Wyszukaj w serwisie
Goniec.pl > Wiadomości > Wojsko pilnie poderwało samoloty. Szef MON ujawnił kulisy poszukiwań "nieznanego obiektu"
Krzysztof Górski
Krzysztof Górski 26.08.2024 16:01

Wojsko pilnie poderwało samoloty. Szef MON ujawnił kulisy poszukiwań "nieznanego obiektu"

WOT
Fot. Terytorialsi/x

W poniedziałkowy poranek Dowództwo Operacyjne Rodzajów Sił Zbrojnych przekazało pilny komunikat o nieznanym obiekcie, który przeleciał nad polską granicą. W poszukiwania zaangażowano 70 żołnierzy Wojsk Obrony Terytorialnej oraz dwa śmigłowce. Teraz szef MON zdradził więcej szczegółów na temat poszukiwań akcji mundurowych.

Nieznany obiekt nad polską granicą

Dowódca Operacyjny Rodzajów Sił Zbrojnych generał dywizji Maciej Klisz w porannym briefingu przekazał informację o nieznanym obiekcie, który wleciał na terytorium Polski.

Mamy prawdopodobnie do czynienia z wlotem obiektu na terytorium Polski. Obiekt był potwierdzony radiolokacyjnie przez co najmniej trzy stacje. Obiekt miałem w pełnym nadzorze, byłem gotowy do jego zestrzelenia. Armia zajmuje się poszukiwaniem obiektu, który - poinformował gen .Klisz.

Może mieć to związek ze zmasowanym atakiem lotnictwa dalekiego zasięgu Federacji Rosyjskiej na terytorium Ukrainy.
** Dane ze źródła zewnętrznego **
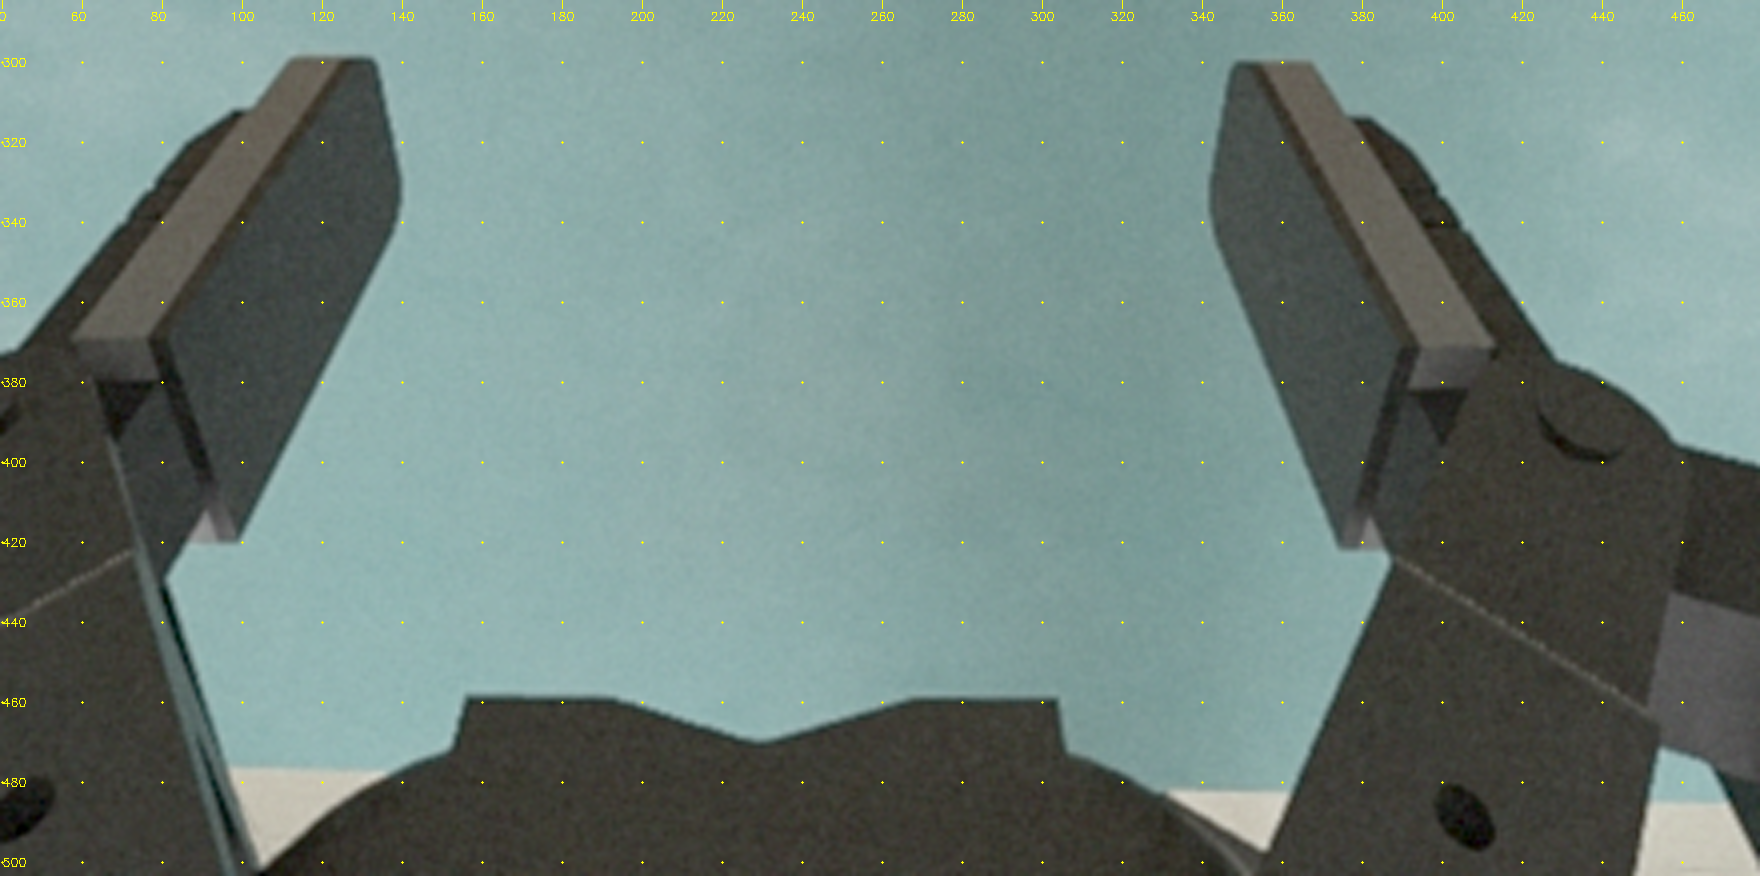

Rosja skierowała zarówno rakiety balistyczne, rakiety kierowane i statki bezzałogowe uderzając m.in. w obwody graniczące z Polską.

Niepokojące wieści z samego rana, Polska poderwała myśliwce. Ważny komunikat wojska

Wojsko zdradza kulisy poszukiwań

Gen. Klisz przekazał, że obiekt prawdopodobnie cały czas znajduje się w Polsce, choć nie wykluczył też, że obiekt opuścił nasze terytorium. W związku z zaistniałą sytuacją uruchomiono specjalne procedury poszukiwawcze na terenie gminy Tyszowce (woj. lubelskie).

Poszukiwania naziemne obecnie prowadzi ponad 70 żołnierzy Wojsk Obrony Terytorialnej z jednostek z Chełma oraz Lublina (…) Przeszukiwane są głównie tereny leśne oraz pola uprawne - powiedział Interii ppłk Jacek Goryszewski z Dowództwa Operacyjnego Rodzajów Sił Zbrojnych.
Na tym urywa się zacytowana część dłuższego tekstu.